Web Exclusive! Faster Water Transit Times for Large Dry Pipe Fire Sprinkler Systems
How Big Is Too Big?How big is "too" big for the dry pipe sprinkler system? This is the real question. Traditionally the contractor has had to build the dry system and open the inspector's test valve in order to get a measure of the system performance. Should the dry system fail to meet the 60-second criteria, the traditional response has been to lower the system operating air pressure to a minimum in order to improve the water transit time.
A new dry pipe system called the LDX system from The Reliable Automatic Sprinkler Company was designed to lower system air pressures. LDX stands for Lo-Pressure Dry system with an external reset. Lower system operating air pressures provide the contractor with the opportunity to install larger dry pipe systems with faster water transit times.
Traditional differential dry pipe valves have a 5 to 1 or 6 to 1 air to water area ratio of the clapper assembly. The LDX system has a 17 to 1 ratio. The high ratio of the LDX valve allows high static water pressures to be held back with very low air pressures. Lower system air pressures also mean that smaller air compressors can be used to fill the system. The air fill time of the system is also reduced, even when a smaller air compressor is utilized. Shorter fill times translate into labor hours saved on test day.
Even with the high ratio LDX system and lower system air pressures, the question remains, how big can the system be? How does one calculate the water transit time? Hydraulic calculations for fire sprinkler systems are relatively simple due to the fact that the water traveling through the sprinkler system piping is in a steady state condition. Although the process can be arduous to tabulate all of the flows and friction losses in the piping network, the governing equations are relatively simple compared with the mechanics of water entering a dry pipe sprinkler system that is charged with air. When both air and water are simultaneously flowing through the same piping network, the system is experiencing a two-phase flow of fluid. The air is the gas phase fluid and the water is the liquid phase fluid. Each phase of fluid flow is subject to its own set of governing equations, and to complicate the mechanics further, the air is being compressed and hence is not in a steady state flow condition. Simply stated, the empirical calculation for the water transit time in a dry pipe sprinkler system is far too complex to be solved economically. As discouraging as this sounds at this point, there does exist a simpler approach to this complex task.
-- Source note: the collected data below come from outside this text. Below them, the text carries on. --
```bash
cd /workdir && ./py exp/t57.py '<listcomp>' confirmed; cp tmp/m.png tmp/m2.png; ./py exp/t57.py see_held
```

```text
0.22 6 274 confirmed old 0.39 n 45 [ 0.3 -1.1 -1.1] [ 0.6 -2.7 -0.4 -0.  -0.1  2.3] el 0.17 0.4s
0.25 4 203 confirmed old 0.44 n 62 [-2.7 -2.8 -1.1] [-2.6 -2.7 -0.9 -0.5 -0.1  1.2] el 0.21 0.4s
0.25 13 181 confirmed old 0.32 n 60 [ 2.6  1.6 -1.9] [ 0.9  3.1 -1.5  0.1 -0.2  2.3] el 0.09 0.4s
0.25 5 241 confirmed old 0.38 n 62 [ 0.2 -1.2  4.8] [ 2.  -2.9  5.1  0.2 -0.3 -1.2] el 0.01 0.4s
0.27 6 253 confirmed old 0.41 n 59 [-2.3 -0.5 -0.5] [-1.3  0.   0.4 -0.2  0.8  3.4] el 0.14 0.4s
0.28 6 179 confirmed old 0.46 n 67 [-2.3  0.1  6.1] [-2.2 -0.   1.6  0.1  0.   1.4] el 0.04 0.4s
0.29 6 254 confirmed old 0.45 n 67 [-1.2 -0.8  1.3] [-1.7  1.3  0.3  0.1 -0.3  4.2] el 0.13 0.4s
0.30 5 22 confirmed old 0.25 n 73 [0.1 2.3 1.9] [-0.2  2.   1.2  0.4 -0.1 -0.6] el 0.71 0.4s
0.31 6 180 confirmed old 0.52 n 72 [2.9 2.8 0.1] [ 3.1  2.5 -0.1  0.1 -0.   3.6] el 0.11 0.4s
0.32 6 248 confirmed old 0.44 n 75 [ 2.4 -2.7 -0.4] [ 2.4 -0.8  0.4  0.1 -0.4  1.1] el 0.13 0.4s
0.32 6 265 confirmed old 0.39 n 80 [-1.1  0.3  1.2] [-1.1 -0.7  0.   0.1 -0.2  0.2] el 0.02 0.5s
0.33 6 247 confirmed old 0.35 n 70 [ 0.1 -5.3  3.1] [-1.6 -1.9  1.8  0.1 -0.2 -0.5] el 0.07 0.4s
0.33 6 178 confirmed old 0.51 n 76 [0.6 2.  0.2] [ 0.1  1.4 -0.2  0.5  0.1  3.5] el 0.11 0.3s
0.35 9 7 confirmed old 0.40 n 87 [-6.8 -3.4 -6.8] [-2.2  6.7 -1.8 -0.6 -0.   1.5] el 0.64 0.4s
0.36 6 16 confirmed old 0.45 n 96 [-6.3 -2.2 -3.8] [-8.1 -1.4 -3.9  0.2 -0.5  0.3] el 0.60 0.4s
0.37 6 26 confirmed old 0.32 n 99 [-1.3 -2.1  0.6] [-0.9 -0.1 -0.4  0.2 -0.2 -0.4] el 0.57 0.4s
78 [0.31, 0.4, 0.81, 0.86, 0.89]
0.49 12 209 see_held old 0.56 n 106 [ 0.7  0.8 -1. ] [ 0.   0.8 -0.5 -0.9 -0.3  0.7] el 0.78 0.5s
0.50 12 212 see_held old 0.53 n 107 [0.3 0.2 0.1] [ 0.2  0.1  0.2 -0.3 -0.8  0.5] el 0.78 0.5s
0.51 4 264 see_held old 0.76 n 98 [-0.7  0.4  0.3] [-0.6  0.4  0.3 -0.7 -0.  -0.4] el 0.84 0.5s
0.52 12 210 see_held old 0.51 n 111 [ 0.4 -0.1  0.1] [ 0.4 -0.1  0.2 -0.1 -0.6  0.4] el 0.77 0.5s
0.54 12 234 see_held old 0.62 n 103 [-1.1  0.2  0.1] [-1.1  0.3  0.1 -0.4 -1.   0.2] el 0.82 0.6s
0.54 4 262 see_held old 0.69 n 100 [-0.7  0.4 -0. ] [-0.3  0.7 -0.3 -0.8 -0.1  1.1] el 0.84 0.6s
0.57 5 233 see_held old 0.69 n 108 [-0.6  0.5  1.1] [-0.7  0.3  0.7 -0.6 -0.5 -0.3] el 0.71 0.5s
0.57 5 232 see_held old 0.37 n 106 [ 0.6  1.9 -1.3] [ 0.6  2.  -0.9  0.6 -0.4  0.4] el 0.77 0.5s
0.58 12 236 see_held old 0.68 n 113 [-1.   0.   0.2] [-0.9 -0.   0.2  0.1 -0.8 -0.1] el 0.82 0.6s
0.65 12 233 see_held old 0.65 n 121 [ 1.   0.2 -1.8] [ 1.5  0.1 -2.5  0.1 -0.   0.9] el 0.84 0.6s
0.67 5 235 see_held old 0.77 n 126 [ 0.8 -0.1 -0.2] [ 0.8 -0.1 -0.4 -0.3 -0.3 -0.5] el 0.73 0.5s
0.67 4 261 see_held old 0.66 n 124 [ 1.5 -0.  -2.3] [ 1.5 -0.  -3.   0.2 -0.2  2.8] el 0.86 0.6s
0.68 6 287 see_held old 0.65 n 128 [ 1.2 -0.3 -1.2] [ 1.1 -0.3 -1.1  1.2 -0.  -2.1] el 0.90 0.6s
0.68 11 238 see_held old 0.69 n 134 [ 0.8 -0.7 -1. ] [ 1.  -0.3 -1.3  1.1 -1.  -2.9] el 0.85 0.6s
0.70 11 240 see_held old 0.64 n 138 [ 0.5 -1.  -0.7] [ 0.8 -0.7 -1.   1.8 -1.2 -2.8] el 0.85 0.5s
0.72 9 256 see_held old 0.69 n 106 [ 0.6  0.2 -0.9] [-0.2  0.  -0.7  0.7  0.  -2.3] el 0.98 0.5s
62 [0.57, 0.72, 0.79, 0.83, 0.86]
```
As industry professionals, we are all familiar with the Hazen-Williams formula for calculating the pressure loss of water, traveling under steady state conditions, through standard piping geometry. But perhaps we are not as familiar with the history or the mechanics behind the Hazen-Williams equation. Messrs. Hazen and Williams did not take the empirical approach to their equation, but rather a measured, statistical approach. Hazen and Williams actually built piping networks connected to a water storage vessel and measured the actual pressure drop across the piping for an array of various pipe sizes and flow rates. Thus armed with volumes of data, they returned to the laboratory and plotted the results. Their equation is a fit to the graphed curves of the measured data and not empirically derived.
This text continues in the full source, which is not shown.